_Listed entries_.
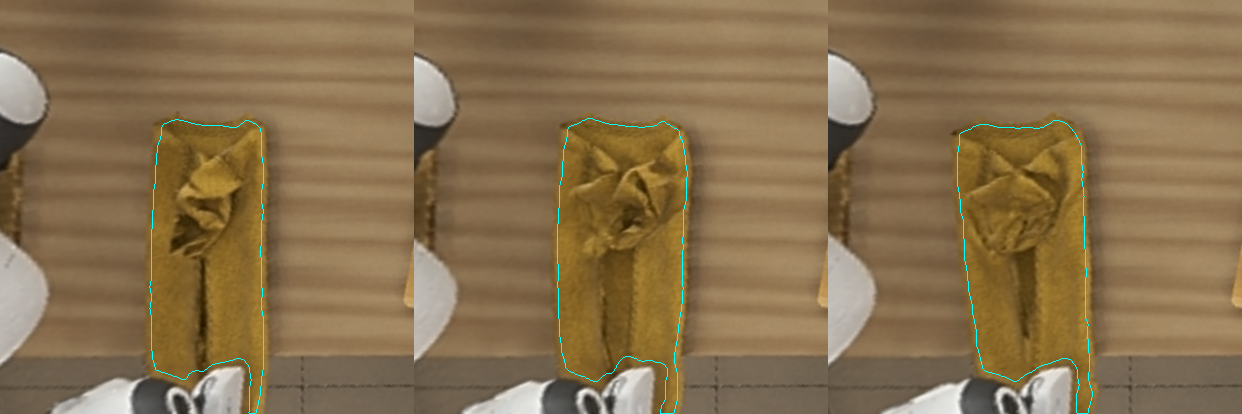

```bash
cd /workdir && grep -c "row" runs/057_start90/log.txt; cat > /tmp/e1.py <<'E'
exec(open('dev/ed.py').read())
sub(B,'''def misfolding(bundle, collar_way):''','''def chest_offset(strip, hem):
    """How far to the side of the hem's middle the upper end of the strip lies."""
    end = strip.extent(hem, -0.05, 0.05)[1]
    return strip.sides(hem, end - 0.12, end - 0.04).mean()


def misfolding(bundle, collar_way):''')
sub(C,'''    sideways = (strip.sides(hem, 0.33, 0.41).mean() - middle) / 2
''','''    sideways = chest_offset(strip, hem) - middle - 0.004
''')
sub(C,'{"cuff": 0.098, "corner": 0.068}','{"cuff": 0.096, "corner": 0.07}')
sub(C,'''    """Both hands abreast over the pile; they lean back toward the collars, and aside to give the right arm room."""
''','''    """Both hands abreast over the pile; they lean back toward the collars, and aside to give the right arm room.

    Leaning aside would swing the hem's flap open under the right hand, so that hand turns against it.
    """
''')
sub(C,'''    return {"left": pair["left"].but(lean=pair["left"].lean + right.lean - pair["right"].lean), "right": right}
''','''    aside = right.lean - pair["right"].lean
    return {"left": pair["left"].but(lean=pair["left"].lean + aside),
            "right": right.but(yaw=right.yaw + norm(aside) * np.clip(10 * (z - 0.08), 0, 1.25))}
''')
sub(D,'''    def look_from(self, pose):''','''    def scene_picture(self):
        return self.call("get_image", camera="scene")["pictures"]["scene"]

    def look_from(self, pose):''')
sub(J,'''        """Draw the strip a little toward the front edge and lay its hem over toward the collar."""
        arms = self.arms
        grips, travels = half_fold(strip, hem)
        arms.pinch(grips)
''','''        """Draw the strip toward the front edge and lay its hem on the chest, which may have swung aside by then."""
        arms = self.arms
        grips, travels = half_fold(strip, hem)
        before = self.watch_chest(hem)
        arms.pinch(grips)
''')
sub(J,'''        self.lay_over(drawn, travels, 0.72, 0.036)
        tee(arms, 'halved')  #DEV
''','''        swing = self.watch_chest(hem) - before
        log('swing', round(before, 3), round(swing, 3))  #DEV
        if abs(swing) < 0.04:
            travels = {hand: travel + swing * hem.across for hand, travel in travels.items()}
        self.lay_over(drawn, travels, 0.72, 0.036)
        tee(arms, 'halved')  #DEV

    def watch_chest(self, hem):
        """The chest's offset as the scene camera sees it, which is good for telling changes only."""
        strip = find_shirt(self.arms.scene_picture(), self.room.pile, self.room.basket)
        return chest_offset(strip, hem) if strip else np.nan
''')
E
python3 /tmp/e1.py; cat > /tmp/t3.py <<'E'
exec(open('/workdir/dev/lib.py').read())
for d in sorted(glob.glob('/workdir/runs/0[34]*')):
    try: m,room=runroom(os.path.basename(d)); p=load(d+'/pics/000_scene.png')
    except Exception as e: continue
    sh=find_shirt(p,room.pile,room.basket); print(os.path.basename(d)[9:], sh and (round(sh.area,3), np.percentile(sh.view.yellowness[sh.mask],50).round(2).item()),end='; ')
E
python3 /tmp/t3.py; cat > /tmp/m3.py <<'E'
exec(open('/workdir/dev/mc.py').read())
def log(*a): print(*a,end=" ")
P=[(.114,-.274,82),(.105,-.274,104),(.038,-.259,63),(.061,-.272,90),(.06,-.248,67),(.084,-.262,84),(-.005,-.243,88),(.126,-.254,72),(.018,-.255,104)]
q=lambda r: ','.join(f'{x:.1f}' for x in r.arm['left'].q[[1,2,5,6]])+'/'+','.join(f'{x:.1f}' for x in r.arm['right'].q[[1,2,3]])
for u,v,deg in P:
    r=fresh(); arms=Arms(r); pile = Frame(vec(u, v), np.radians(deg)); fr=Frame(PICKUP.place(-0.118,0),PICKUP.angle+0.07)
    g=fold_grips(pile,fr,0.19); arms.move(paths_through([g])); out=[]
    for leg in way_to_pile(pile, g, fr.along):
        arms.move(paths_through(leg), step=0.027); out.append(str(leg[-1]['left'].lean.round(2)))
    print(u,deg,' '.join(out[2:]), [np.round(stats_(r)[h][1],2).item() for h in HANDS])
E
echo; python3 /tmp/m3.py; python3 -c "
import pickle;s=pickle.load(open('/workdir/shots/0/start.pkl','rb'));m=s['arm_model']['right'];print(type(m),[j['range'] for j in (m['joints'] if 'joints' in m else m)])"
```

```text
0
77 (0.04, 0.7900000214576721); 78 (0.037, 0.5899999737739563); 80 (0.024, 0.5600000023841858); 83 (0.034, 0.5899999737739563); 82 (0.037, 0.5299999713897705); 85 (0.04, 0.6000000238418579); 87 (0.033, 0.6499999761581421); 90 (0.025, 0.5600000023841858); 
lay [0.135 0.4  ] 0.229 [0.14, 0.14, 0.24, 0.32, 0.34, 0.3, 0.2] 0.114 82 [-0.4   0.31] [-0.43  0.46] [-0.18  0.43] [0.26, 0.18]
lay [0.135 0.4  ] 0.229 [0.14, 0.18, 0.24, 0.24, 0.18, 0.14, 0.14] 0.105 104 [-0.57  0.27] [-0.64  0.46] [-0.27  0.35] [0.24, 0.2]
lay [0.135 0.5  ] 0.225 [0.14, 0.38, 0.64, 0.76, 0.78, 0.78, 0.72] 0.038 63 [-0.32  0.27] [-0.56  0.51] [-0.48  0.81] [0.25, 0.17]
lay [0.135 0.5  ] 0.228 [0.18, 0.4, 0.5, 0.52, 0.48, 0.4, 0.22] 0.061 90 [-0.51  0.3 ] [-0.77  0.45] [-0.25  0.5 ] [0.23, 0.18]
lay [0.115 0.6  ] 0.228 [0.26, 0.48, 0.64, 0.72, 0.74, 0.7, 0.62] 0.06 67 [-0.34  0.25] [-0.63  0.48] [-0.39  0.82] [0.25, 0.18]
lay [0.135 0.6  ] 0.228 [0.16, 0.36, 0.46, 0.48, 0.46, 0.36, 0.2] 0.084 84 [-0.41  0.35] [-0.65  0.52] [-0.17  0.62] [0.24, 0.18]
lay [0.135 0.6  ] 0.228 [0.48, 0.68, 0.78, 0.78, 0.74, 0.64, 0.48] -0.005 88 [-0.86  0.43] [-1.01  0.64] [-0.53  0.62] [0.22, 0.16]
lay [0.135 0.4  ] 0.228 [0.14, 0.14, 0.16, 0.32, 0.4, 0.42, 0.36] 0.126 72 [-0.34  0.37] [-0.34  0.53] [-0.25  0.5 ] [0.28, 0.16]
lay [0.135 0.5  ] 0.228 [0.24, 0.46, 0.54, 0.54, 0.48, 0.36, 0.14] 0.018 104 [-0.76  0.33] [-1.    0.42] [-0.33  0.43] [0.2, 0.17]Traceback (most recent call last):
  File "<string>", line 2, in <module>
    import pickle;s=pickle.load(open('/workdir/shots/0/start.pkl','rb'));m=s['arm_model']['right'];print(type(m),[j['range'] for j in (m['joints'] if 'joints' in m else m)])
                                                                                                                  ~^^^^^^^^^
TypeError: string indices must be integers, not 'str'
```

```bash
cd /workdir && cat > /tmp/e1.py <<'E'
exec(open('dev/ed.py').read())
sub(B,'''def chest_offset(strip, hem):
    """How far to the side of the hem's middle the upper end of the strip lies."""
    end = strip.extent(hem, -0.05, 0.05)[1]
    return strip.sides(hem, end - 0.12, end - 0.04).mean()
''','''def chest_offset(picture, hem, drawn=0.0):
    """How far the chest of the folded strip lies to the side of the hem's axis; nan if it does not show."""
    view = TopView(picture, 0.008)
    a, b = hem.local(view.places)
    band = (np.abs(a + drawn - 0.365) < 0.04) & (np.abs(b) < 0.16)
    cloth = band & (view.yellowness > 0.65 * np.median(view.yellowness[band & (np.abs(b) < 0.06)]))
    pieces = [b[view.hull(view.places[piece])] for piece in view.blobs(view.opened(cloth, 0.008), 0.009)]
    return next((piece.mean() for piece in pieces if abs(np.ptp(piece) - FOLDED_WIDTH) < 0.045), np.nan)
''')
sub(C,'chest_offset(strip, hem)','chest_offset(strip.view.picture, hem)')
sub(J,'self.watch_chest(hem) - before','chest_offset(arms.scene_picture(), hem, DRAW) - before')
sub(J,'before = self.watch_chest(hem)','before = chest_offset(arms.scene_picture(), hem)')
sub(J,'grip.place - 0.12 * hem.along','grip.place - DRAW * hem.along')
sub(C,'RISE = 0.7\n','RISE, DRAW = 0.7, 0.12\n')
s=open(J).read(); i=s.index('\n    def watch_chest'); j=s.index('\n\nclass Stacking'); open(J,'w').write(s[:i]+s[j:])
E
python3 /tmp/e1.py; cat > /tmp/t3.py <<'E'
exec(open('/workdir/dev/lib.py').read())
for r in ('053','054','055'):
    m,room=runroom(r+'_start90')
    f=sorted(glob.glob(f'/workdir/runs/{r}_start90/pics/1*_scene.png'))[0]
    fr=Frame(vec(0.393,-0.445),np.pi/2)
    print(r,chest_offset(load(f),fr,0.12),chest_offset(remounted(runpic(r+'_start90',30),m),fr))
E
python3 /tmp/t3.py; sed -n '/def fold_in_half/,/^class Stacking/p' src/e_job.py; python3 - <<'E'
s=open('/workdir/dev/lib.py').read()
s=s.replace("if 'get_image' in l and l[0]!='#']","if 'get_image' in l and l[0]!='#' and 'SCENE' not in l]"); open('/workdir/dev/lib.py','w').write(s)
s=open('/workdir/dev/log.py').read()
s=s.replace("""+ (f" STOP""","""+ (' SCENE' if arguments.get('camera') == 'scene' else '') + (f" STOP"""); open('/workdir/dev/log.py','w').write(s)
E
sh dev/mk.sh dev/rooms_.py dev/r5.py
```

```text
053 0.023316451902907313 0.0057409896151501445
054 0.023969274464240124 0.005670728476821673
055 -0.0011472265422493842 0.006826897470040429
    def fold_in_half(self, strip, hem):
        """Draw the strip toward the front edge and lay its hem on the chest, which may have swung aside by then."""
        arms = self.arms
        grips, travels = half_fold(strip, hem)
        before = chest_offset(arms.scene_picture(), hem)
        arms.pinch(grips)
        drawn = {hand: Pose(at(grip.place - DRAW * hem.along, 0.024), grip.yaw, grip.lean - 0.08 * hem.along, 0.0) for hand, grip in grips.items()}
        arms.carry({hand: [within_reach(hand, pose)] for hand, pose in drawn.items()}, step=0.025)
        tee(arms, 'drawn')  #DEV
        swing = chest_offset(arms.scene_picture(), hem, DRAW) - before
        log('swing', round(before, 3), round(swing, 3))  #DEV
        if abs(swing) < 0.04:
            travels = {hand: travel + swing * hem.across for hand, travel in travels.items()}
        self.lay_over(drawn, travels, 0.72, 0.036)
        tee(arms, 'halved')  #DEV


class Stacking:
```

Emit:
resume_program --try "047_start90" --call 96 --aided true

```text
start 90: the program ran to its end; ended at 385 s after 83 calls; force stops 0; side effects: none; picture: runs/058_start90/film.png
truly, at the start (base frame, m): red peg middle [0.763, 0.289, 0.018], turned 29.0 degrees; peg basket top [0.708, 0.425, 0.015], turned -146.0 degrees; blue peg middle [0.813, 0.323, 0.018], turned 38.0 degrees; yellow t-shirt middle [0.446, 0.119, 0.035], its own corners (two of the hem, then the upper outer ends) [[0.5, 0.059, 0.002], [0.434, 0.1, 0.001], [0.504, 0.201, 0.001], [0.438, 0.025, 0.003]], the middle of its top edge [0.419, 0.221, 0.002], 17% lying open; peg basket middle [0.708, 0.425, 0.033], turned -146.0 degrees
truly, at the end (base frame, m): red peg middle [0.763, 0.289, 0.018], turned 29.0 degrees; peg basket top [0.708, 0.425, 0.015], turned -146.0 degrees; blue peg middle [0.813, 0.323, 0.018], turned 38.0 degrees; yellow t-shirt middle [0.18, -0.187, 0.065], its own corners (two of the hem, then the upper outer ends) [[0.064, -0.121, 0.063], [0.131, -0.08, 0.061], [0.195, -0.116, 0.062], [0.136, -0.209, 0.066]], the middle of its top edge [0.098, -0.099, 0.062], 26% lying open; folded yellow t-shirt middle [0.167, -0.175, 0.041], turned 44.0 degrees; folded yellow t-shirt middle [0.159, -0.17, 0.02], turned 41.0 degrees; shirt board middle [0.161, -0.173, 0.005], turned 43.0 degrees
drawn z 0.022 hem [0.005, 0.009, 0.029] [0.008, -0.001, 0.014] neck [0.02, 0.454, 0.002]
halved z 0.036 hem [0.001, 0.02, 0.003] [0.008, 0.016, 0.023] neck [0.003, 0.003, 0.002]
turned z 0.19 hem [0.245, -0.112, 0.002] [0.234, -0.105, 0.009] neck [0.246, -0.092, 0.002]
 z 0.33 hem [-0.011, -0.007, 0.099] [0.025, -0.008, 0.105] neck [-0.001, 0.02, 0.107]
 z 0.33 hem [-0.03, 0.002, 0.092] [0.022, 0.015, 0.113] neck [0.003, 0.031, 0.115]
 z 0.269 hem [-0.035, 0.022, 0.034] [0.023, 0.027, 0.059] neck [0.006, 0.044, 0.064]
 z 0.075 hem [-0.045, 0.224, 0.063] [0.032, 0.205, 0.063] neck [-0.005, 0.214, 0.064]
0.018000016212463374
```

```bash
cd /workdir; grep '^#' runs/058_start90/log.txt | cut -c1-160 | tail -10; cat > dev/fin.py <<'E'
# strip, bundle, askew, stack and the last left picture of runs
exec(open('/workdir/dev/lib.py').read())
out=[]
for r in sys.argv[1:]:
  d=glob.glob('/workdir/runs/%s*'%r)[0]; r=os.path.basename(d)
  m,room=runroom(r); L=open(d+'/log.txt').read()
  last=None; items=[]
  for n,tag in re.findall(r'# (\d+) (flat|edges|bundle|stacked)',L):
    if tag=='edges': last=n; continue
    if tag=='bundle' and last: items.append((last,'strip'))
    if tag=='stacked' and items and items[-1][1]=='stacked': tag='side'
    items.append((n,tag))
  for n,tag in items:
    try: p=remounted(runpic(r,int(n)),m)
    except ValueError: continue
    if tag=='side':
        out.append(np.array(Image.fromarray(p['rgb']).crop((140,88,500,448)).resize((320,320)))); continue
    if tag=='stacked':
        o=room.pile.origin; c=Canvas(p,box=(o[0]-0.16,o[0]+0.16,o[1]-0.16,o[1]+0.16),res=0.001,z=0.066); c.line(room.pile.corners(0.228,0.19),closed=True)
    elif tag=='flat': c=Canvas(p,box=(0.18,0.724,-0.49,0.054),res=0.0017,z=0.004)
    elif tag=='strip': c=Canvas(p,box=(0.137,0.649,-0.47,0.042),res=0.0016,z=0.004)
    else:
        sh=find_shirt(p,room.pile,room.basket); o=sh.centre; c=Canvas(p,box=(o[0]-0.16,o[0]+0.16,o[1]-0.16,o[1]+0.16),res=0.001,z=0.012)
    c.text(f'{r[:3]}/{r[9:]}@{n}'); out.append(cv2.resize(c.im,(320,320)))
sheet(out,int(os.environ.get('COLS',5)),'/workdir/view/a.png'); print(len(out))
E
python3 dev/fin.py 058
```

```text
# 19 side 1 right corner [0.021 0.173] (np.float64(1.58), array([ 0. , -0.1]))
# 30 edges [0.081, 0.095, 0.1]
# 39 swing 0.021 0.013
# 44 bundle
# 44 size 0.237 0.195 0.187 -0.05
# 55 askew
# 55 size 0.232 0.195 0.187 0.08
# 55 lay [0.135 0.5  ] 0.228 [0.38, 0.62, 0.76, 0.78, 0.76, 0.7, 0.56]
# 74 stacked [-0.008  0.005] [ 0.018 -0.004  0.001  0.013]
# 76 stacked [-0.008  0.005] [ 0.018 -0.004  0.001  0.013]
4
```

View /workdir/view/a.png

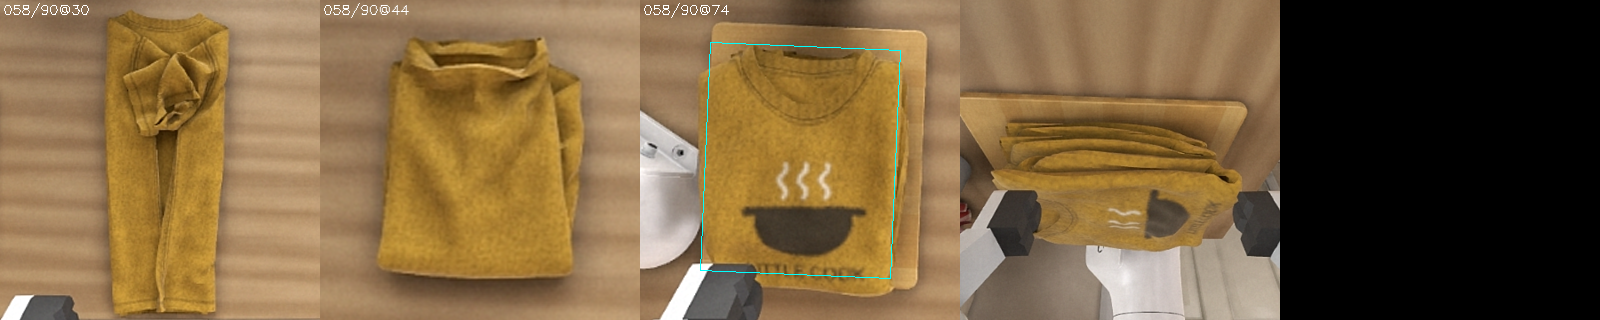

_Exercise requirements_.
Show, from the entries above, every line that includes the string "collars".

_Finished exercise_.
sub(C,'''    """Both hands abreast over the pile; they lean back toward the collars, and aside to give the right arm room."""
''','''    """Both hands abreast over the pile; they lean back toward the collars, and aside to give the right arm room.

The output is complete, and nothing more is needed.